Article by: Jeff Poor
If you mention “regulatory capture” to most people, you might receive a lot of puzzled looks, even at the upper echelons of Alabama state government.
State Sen. Jim McClendon (R-Springville) hopes to change that because he sees it as a threat to good government.
During an appearance on Wednesday broadcast of “The Jeff Poor Show” on Mobile radio’s FM Talk 106.5, McClendon explained what the term meant, which he argued has led to “bias” within those bodies.
“Regulatory capture is a situation where regulatory agencies are controlled by the very people or institutions they are supposed to regulate,” he said. “This happens in government, and there are several areas in Alabama. I have been on my soapbox to the Senate as far as trying to educate folks on this concept and spent a lot of the last session at the mic discussing this. I would take 20-minute sessions. Not everybody went to sleep. I had a few people that were just amazed at the idea. But we have regulatory agencies that are biased. There is no question about it. They are biased.”
“In fact, in this last session, we had a bill come before the Senate, or it actually came out of committee,” McClendon continued. “It finally got buried. That bill was the real estate association attempted a takeover of the real estate licensing board — basically, taking away the appointment to it and putting it under control of the very people who they were intended to regulate or control. My situation — I uncovered this.”

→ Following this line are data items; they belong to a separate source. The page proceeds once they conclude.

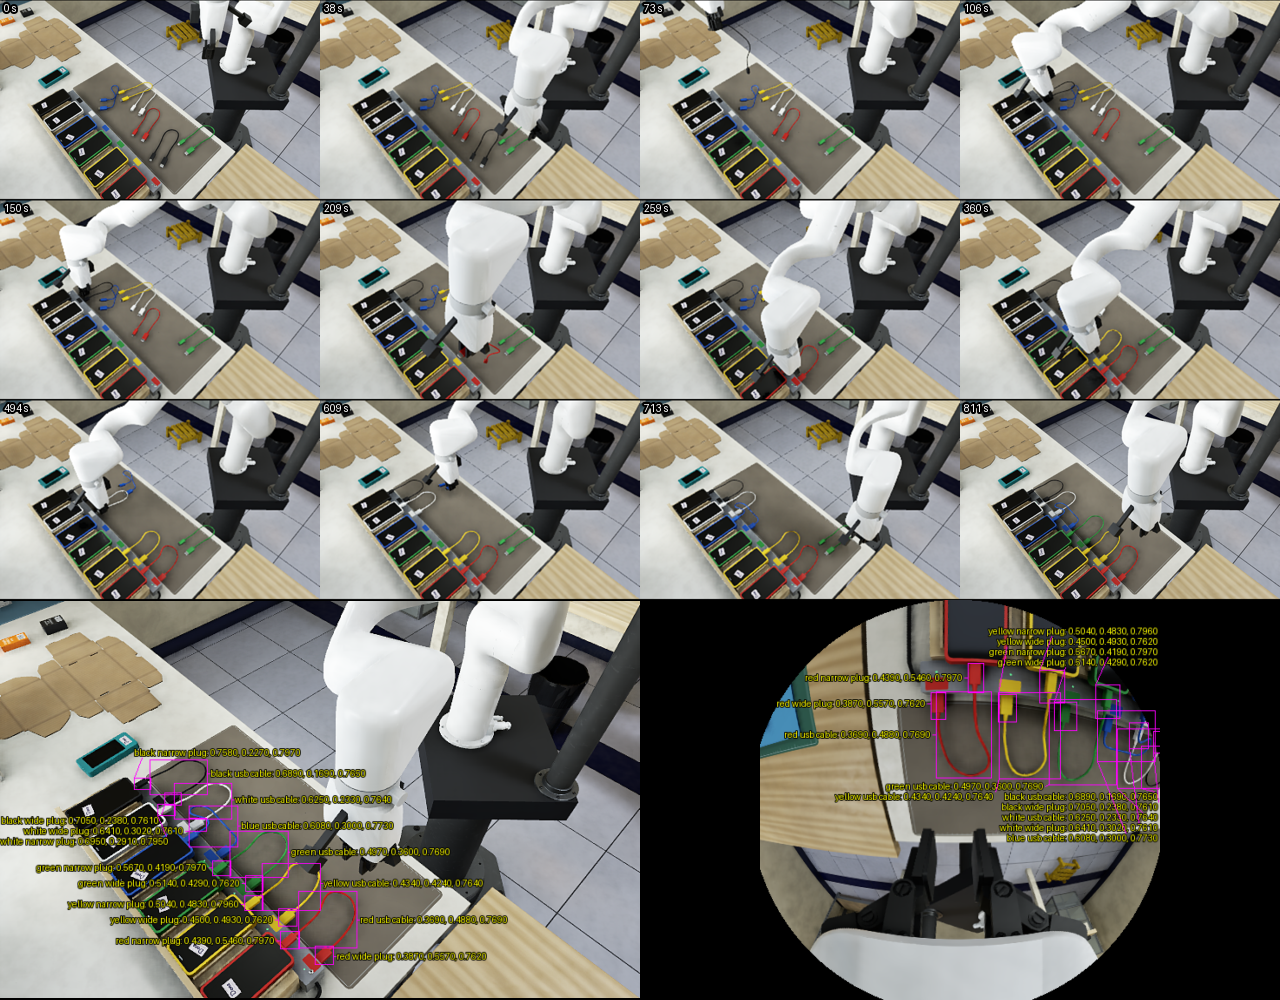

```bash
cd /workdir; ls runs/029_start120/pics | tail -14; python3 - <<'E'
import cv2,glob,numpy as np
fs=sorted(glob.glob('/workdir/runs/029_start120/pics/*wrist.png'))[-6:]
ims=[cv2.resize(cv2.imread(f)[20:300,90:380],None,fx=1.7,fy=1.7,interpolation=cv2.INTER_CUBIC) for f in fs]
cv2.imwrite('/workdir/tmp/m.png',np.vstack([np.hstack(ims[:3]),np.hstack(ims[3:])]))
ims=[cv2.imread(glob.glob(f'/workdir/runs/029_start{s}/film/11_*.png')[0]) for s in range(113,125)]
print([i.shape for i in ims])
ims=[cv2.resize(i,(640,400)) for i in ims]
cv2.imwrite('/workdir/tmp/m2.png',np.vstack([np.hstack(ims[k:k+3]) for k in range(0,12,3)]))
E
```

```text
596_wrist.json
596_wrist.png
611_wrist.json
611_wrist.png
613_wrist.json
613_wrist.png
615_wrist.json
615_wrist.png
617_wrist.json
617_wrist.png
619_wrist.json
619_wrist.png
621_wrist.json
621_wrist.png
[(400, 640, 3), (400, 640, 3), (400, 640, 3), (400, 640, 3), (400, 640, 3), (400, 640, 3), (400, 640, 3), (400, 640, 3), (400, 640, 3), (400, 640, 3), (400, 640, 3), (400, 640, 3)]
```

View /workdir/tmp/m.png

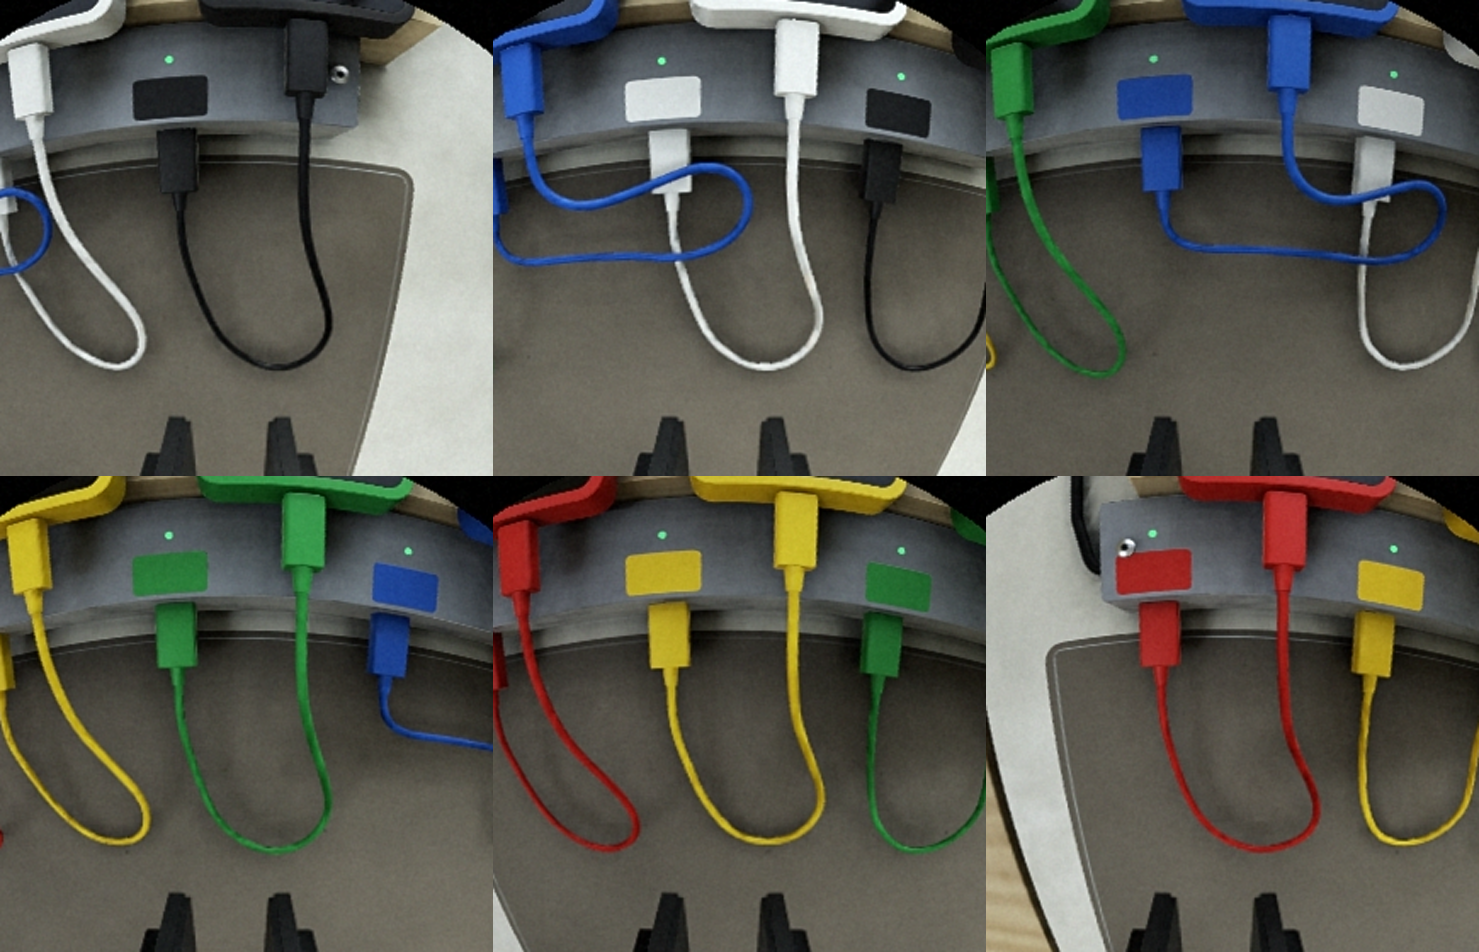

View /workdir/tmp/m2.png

The St. Clair County lawmaker cited the state’s bout with COVID-19 as another example given the tremendous authority granted to state agencies, especially the Alabama Department of Public Health.
“COVID brought the board of public health to evening TV,” he added. “You saw the state public health officer almost every night. You still see him occasionally, and it turns out, the state board of public health is, in fact, a state regulatory agency with a great deal of authority. In the case of a pandemic and a health crisis, they’ve got more authority than the governor and they are not answerable to governor or the legislature. They are, in fact, appointed by a private dues-paying association. And this is something that I see as not the role of government at all. It’s controlled by the people that you are supposed to control. It’s an interesting concept. It’s very common.”